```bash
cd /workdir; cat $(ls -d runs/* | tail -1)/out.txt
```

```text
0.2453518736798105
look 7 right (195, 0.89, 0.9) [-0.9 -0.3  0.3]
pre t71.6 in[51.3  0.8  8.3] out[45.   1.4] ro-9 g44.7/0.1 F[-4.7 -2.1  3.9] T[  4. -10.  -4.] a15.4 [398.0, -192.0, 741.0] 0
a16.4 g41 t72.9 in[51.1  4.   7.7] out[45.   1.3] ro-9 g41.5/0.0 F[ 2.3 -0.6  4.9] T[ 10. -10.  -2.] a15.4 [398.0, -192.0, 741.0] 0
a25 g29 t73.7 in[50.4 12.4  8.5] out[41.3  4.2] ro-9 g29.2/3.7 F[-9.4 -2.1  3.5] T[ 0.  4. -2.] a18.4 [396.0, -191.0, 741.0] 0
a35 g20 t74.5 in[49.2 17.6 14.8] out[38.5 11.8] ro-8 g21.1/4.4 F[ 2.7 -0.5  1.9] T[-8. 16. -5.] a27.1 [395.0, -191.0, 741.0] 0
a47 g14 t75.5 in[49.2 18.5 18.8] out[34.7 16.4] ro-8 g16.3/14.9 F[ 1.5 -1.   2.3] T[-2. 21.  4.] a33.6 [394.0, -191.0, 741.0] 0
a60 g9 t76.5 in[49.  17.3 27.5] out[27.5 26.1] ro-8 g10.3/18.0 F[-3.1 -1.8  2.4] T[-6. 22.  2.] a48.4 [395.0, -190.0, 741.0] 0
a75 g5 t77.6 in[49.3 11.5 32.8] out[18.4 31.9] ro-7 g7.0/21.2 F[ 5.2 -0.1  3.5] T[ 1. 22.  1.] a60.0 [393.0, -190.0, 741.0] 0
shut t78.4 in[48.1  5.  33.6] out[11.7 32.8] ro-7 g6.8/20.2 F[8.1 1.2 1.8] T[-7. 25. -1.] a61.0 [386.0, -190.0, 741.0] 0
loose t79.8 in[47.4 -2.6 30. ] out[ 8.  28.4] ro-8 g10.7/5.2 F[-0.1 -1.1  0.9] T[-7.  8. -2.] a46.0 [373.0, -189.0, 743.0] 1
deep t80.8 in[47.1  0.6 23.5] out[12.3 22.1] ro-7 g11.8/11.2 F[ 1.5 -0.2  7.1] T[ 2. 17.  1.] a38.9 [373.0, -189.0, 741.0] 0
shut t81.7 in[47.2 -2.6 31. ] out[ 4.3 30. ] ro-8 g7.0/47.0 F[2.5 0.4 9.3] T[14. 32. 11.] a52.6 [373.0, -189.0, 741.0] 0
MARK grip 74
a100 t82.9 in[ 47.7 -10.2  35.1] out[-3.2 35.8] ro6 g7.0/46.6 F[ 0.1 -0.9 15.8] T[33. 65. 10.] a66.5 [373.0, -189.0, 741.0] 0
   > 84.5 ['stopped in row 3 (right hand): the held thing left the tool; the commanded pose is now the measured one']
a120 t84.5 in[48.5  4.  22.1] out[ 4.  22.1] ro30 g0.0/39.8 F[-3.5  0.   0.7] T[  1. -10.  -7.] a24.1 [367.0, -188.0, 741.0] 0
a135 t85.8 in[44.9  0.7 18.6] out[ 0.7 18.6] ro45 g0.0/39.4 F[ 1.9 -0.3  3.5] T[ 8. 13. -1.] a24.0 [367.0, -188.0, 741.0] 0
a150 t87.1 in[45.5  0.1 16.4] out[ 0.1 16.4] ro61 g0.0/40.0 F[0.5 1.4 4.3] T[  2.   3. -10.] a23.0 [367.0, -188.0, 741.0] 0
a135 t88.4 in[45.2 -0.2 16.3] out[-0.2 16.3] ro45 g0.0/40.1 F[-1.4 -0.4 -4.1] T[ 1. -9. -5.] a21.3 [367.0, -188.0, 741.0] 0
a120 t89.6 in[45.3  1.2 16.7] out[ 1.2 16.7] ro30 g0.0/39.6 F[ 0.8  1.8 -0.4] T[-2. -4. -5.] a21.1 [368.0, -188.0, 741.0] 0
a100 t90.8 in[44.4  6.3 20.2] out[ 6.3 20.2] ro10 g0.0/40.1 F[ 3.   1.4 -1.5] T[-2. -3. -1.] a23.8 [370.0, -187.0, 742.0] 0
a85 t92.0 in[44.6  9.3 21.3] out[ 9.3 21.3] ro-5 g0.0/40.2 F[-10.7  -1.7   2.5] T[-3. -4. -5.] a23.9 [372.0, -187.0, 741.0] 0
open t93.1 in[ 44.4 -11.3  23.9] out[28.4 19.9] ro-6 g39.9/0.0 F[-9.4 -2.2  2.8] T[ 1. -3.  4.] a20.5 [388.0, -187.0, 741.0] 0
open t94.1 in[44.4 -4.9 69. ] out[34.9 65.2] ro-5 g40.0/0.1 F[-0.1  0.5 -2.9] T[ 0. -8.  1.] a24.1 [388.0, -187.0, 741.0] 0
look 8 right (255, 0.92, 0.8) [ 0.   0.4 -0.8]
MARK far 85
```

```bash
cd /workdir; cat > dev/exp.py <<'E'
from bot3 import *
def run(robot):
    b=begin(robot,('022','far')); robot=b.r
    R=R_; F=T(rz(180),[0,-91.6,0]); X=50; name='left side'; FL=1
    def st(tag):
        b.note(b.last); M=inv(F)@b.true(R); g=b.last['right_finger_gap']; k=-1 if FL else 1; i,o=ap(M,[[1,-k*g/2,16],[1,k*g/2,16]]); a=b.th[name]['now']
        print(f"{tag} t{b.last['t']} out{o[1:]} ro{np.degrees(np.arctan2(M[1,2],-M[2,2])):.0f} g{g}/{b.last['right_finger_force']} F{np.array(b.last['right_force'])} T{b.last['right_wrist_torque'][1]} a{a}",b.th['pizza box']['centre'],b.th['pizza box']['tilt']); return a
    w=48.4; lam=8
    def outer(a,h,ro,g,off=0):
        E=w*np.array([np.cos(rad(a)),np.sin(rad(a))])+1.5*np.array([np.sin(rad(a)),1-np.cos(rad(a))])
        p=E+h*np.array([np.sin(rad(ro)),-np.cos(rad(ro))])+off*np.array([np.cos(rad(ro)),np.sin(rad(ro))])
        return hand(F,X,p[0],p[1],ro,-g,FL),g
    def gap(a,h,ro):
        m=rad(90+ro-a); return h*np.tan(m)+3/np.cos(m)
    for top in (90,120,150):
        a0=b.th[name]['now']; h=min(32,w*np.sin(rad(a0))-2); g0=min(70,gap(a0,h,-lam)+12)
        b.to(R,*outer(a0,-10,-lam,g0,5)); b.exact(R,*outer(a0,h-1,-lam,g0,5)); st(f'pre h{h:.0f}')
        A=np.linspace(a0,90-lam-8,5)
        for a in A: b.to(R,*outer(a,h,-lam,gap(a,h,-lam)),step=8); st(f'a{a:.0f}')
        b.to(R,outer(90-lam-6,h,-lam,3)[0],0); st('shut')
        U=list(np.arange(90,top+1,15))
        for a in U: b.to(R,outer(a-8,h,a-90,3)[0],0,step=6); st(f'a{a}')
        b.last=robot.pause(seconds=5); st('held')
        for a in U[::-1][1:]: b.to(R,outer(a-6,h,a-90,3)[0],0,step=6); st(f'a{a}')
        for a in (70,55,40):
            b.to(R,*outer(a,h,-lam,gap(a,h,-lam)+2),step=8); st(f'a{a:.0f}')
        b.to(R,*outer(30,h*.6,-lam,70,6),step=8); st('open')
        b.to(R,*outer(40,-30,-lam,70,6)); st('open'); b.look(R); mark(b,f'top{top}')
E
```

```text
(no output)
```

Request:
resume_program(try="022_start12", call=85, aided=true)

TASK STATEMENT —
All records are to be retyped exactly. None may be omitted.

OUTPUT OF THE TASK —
```bash
cd /workdir; cat $(ls -d runs/* | tail -1)/out.txt
```

```text
0.2453518736798105
look 7 right (195, 0.89, 0.9) [-0.9 -0.3  0.3]
pre t71.6 in[51.3  0.8  8.3] out[45.   1.4] ro-9 g44.7/0.1 F[-4.7 -2.1  3.9] T[  4. -10.  -4.] a15.4 [398.0, -192.0, 741.0] 0
a16.4 g41 t72.9 in[51.1  4.   7.7] out[45.   1.3] ro-9 g41.5/0.0 F[ 2.3 -0.6  4.9] T[ 10. -10.  -2.] a15.4 [398.0, -192.0, 741.0] 0
a25 g29 t73.7 in[50.4 12.4  8.5] out[41.3  4.2] ro-9 g29.2/3.7 F[-9.4 -2.1  3.5] T[ 0.  4. -2.] a18.4 [396.0, -191.0, 741.0] 0
a35 g20 t74.5 in[49.2 17.6 14.8] out[38.5 11.8] ro-8 g21.1/4.4 F[ 2.7 -0.5  1.9] T[-8. 16. -5.] a27.1 [395.0, -191.0, 741.0] 0
a47 g14 t75.5 in[49.2 18.5 18.8] out[34.7 16.4] ro-8 g16.3/14.9 F[ 1.5 -1.   2.3] T[-2. 21.  4.] a33.6 [394.0, -191.0, 741.0] 0
a60 g9 t76.5 in[49.  17.3 27.5] out[27.5 26.1] ro-8 g10.3/18.0 F[-3.1 -1.8  2.4] T[-6. 22.  2.] a48.4 [395.0, -190.0, 741.0] 0
a75 g5 t77.6 in[49.3 11.5 32.8] out[18.4 31.9] ro-7 g7.0/21.2 F[ 5.2 -0.1  3.5] T[ 1. 22.  1.] a60.0 [393.0, -190.0, 741.0] 0
shut t78.4 in[48.1  5.  33.6] out[11.7 32.8] ro-7 g6.8/20.2 F[8.1 1.2 1.8] T[-7. 25. -1.] a61.0 [386.0, -190.0, 741.0] 0
loose t79.8 in[47.4 -2.6 30. ] out[ 8.  28.4] ro-8 g10.7/5.2 F[-0.1 -1.1  0.9] T[-7.  8. -2.] a46.0 [373.0, -189.0, 743.0] 1
deep t80.8 in[47.1  0.6 23.5] out[12.3 22.1] ro-7 g11.8/11.2 F[ 1.5 -0.2  7.1] T[ 2. 17.  1.] a38.9 [373.0, -189.0, 741.0] 0
shut t81.7 in[47.2 -2.6 31. ] out[ 4.3 30. ] ro-8 g7.0/47.0 F[2.5 0.4 9.3] T[14. 32. 11.] a52.6 [373.0, -189.0, 741.0] 0
MARK grip 74
a100 t82.9 in[ 47.7 -10.2  35.1] out[-3.2 35.8] ro6 g7.0/46.6 F[ 0.1 -0.9 15.8] T[33. 65. 10.] a66.5 [373.0, -189.0, 741.0] 0
   > 84.5 ['stopped in row 3 (right hand): the held thing left the tool; the commanded pose is now the measured one']
a120 t84.5 in[48.5  4.  22.1] out[ 4.  22.1] ro30 g0.0/39.8 F[-3.5  0.   0.7] T[  1. -10.  -7.] a24.1 [367.0, -188.0, 741.0] 0
a135 t85.8 in[44.9  0.7 18.6] out[ 0.7 18.6] ro45 g0.0/39.4 F[ 1.9 -0.3  3.5] T[ 8. 13. -1.] a24.0 [367.0, -188.0, 741.0] 0
a150 t87.1 in[45.5  0.1 16.4] out[ 0.1 16.4] ro61 g0.0/40.0 F[0.5 1.4 4.3] T[  2.   3. -10.] a23.0 [367.0, -188.0, 741.0] 0
a135 t88.4 in[45.2 -0.2 16.3] out[-0.2 16.3] ro45 g0.0/40.1 F[-1.4 -0.4 -4.1] T[ 1. -9. -5.] a21.3 [367.0, -188.0, 741.0] 0
a120 t89.6 in[45.3  1.2 16.7] out[ 1.2 16.7] ro30 g0.0/39.6 F[ 0.8  1.8 -0.4] T[-2. -4. -5.] a21.1 [368.0, -188.0, 741.0] 0
a100 t90.8 in[44.4  6.3 20.2] out[ 6.3 20.2] ro10 g0.0/40.1 F[ 3.   1.4 -1.5] T[-2. -3. -1.] a23.8 [370.0, -187.0, 742.0] 0
a85 t92.0 in[44.6  9.3 21.3] out[ 9.3 21.3] ro-5 g0.0/40.2 F[-10.7  -1.7   2.5] T[-3. -4. -5.] a23.9 [372.0, -187.0, 741.0] 0
open t93.1 in[ 44.4 -11.3  23.9] out[28.4 19.9] ro-6 g39.9/0.0 F[-9.4 -2.2  2.8] T[ 1. -3.  4.] a20.5 [388.0, -187.0, 741.0] 0
open t94.1 in[44.4 -4.9 69. ] out[34.9 65.2] ro-5 g40.0/0.1 F[-0.1  0.5 -2.9] T[ 0. -8.  1.] a24.1 [388.0, -187.0, 741.0] 0
look 8 right (255, 0.92, 0.8) [ 0.   0.4 -0.8]
MARK far 85
```

```bash
cd /workdir; cat > dev/exp.py <<'E'
from bot3 import *
def run(robot):
    b=begin(robot,('022','far')); robot=b.r
    R=R_; F=T(rz(180),[0,-91.6,0]); X=50; name='left side'; FL=1
    def st(tag):
        b.note(b.last); M=inv(F)@b.true(R); g=b.last['right_finger_gap']; k=-1 if FL else 1; i,o=ap(M,[[1,-k*g/2,16],[1,k*g/2,16]]); a=b.th[name]['now']
        print(f"{tag} t{b.last['t']} out{o[1:]} ro{np.degrees(np.arctan2(M[1,2],-M[2,2])):.0f} g{g}/{b.last['right_finger_force']} F{np.array(b.last['right_force'])} T{b.last['right_wrist_torque'][1]} a{a}",b.th['pizza box']['centre'],b.th['pizza box']['tilt']); return a
    w=48.4; lam=8
    def outer(a,h,ro,g,off=0):
        E=w*np.array([np.cos(rad(a)),np.sin(rad(a))])+1.5*np.array([np.sin(rad(a)),1-np.cos(rad(a))])
        p=E+h*np.array([np.sin(rad(ro)),-np.cos(rad(ro))])+off*np.array([np.cos(rad(ro)),np.sin(rad(ro))])
        return hand(F,X,p[0],p[1],ro,-g,FL),g
    def gap(a,h,ro):
        m=rad(90+ro-a); return h*np.tan(m)+3/np.cos(m)
    for top in (90,120,150):
        a0=b.th[name]['now']; h=min(32,w*np.sin(rad(a0))-2); g0=min(70,gap(a0,h,-lam)+12)
        b.to(R,*outer(a0,-10,-lam,g0,5)); b.exact(R,*outer(a0,h-1,-lam,g0,5)); st(f'pre h{h:.0f}')
        A=np.linspace(a0,90-lam-8,5)
        for a in A: b.to(R,*outer(a,h,-lam,gap(a,h,-lam)),step=8); st(f'a{a:.0f}')
        b.to(R,outer(90-lam-6,h,-lam,3)[0],0); st('shut')
        U=list(np.arange(90,top+1,15))
        for a in U: b.to(R,outer(a-8,h,a-90,3)[0],0,step=6); st(f'a{a}')
        b.last=robot.pause(seconds=5); st('held')
        for a in U[::-1][1:]: b.to(R,outer(a-6,h,a-90,3)[0],0,step=6); st(f'a{a}')
        for a in (70,55,40):
            b.to(R,*outer(a,h,-lam,gap(a,h,-lam)+2),step=8); st(f'a{a:.0f}')
        b.to(R,*outer(30,h*.6,-lam,70,6),step=8); st('open')
        b.to(R,*outer(40,-30,-lam,70,6)); st('open'); b.look(R); mark(b,f'top{top}')
E
```

```text
(no output)
```

Request:
resume_program(try="022_start12", call=85, aided=true)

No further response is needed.